Жена лежала на кушетке в прежней позе — лицом вниз и обхватив голову обеими руками. Она плакала. Возле нее стояла горничная с испуганным, недоумевающим лицом. Я отослал горничную, сложил бумаги на стол, подумал и сказал:
— Вот ваша канцелярия, Natalie. Всё в порядке, всё прекрасно, и я очень доволен. Завтра я уезжаю.
Она продолжала плакать. Я вышел в гостиную и сел там в потемках. Всхлипывания жены, ее вздохи обвиняли меня в чем-то, и, чтобы оправдать себя, я припоминал всю нашу ссору, начиная с того, как мне пришла в голову несчастная мысль пригласить жену на совещание, и кончая тетрадками и этим плачем. Это был обычный припадок нашей супружеской ненависти, безобразный и бессмысленный, каких было много после нашей свадьбы, но при чем же тут голодающие? Как это могло случиться, что они попали нам под горячую руку? Похоже на то, как будто мы, гоняясь друг за другом, нечаянно вбежали в алтарь и подняли там драку.
— Natalie, — говорю я тихо из гостиной, — полно, полно!
Чтобы прекратить плач и положить конец этому мучительному состоянию, надо пойти к жене и утешить, приласкать или извиниться; но как это сделать, чтобы она мне поверила? Как я могу убедить дикого утенка, живущего в неволе и ненавидящего меня, что он мне симпатичен и что я сочувствую его страданию? Жены своей я никогда не знал и потому никогда не знал, о чем и как с нею говорить.
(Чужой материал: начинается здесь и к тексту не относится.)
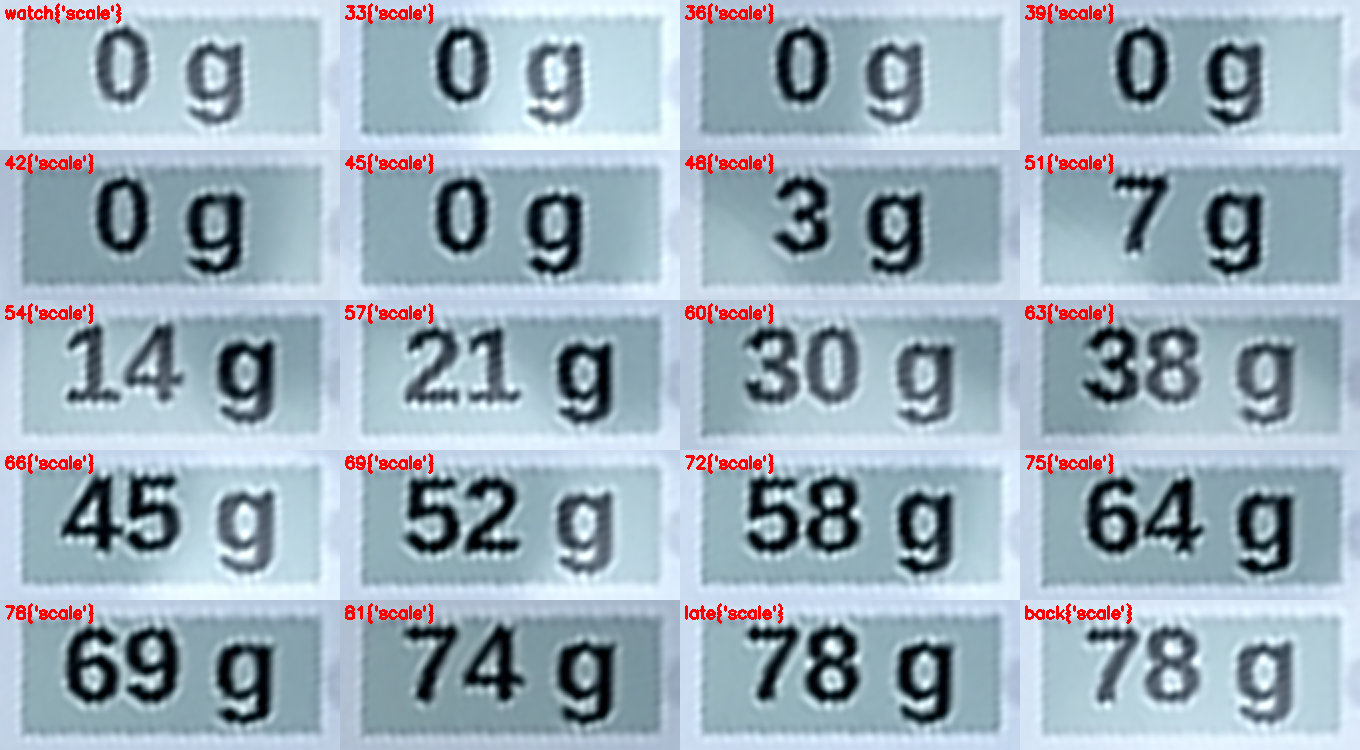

Наружность ее я знал хорошо и ценил по достоинству, но ее душевный, нравственный мир, ум, миросозерцание, частые перемены в настроении, ее ненавидящие глаза, высокомерие, начитанность, которою она иногда поражала меня, или, например, монашеское выражение, как вчера, — всё это было мне неизвестно и непонятно. Когда в своих столкновениях с нею я пытался определить, что она за человек, то моя психология не шла дальше таких определений, как взбалмошная, несерьезная, несчастный характер, бабья логика — и для меня, казалось, этого было совершенно достаточно. Но теперь, пока она плакала, у меня было страстное желание знать больше.
Плач прекратился. Я пошел к жене. Она сидела на кушетке, подперев голову обеими руками, и задумчиво, неподвижно глядела на огонь.
— Я уезжаю завтра утром, — сказал я.
Она молчала. Я прошелся по комнате, вздохнул и сказал:
— Natalie, когда вы просили меня уехать, то сказали: прощу вам всё, всё… Значит, вы считаете меня виноватым перед вами. Прошу вас, хладнокровно и в коротких выражениях формулируйте мою вину перед вами.
— Я утомлена. После как-нибудь… — сказала жена.
— Какая вина? — продолжал я. — Что я сделал? Скажете, вы молоды, красивы, хотите жить, а я почти вдвое старше вас и ненавидим вами, но разве это вина? Я женился на вас не насильно. Ну, что ж, если хотите жить на свободе, идите, я дам вам волю. Идите, можете любить, кого вам угодно… Я и развод дам.
— Этого мне не надо, — сказала она. — Вы знаете, я вас любила прежде и всегда считала себя старше вас. Пустяки все это… Вина ваша не в том, что вы старше, а я моложе, или что на свободе я могла бы полюбить другого, а в том, что вы тяжелый человек, эгоист, ненавистник.
— Не знаю, может быть, — проговорил я.
— Уходите, пожалуйста. Вы хотите есть меня до утра, но предупреждаю, я совсем ослабела и отвечать вам не могу. Вы дали мне слово уехать, я очень вам благодарна, и больше ничего мне не нужно.